A Morte de Ivan Ilitch; editora 34, pág. 33 |
Os momentos de decepção e tristeza (se é que há algum sentimento mais forte) ficam por conta dos reveses ligados à ascensão profissional e, por conseguinte, à manutenção da sua reputação social.
Continuando com os contrastes: o tratamento demasiado impessoal do médico traz à tona para Ivan Ilitch uma revolta que ele nunca sentiu quando estava "do outro lado"/da burocracia. O tipo de tratamento superficial e distante que recebe do médico, da sua esposa, da filha; tudo isso só reforça a falsidade e a pequenez que ele agora vê na sua antiga vida.
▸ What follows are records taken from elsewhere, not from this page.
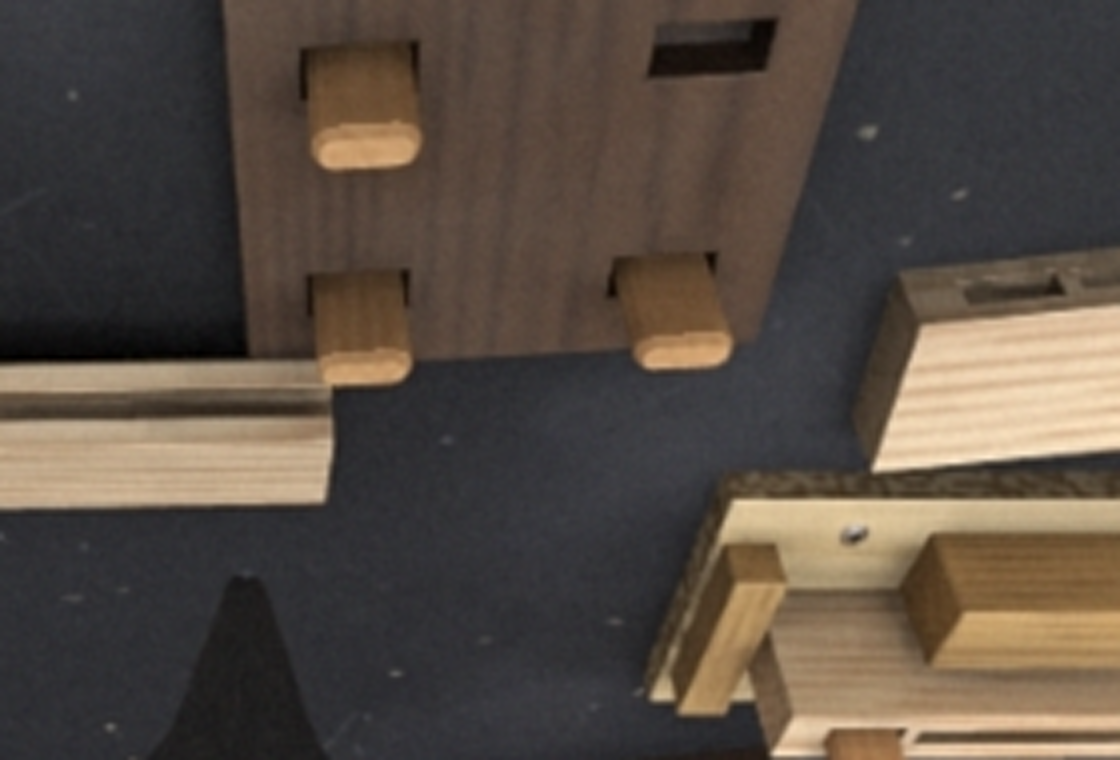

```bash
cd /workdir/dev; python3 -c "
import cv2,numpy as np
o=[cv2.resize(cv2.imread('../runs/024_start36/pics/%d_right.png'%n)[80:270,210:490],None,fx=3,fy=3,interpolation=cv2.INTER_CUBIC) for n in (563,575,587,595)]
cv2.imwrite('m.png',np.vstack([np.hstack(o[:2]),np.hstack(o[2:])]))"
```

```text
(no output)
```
A todo momento o desespero de Ivan Ilitch só vai aumentando e não vem tanto da dor, mas da experiência da morte, do fim. Tentando reconstituir seu passado vê poucos momentos (a infância e/ou na faculdade talvez) realmente autênticos.
Outro elemento de contraste é o criado G. que representa a simplicidade da vida (e a tranquilidade da alma) que ele nunca teve e não tem agora diante da morte, do fim de tudo; um "tudo" que ele não consegue ver sentido algum.
Confesso que me deu muito prazer reler essa novela ao mesmo tempo em que leio pela primeira vez outra obra magistral de Tolstói: Anna Kariênina! E isso porque pude observar a mudança grande na escrita e a complexidade deste grande escritor e pensador. Se em Anna eu me envolvo completamente no enredo a partir da vida interior e da riqueza de cada personagem com suas dúvidas, hesitações, escolhas e emoções; em Ivan eu me assusto com o quanto o homem (todos nós) pode despir-se de sua humanidade e transformar a própria vida em mero seguimento de procedimentos burocrático-sociais (e perder-se no meio disso)*.
O que posso dizer é que a morte extremamente vívida de Ivan Ilitch é inesquecível: sei que retornarei à ela não como algo distante, mas como algo muito próximo sempre que a rotinização dos procedimentos cotidianos me separar daquilo que me faz humana e me despir de vida, de propósito, de finalidade...
*Sei que a comparação é meio descabida: um romance de proporções enormes como Anna e uma novela. Mas o ponto é a mudança na forma do texto, no estilo. É notável e interessantíssimo acompanhar essa transformação da escrita (que tem muito que ver com os propósitos e com a mudança mesmo de Tolstói: a morte se torna cada vez mais um tema e uma realidade que o atormentava muito. Não apenas a morte em si, mas o fato de que ele não conseguia implementar em sua vida pessoal a mudança de vida que ele tanto desejava - a saber, uma vida mais simples, mais próxima da natureza e despida das conveniências sociais!).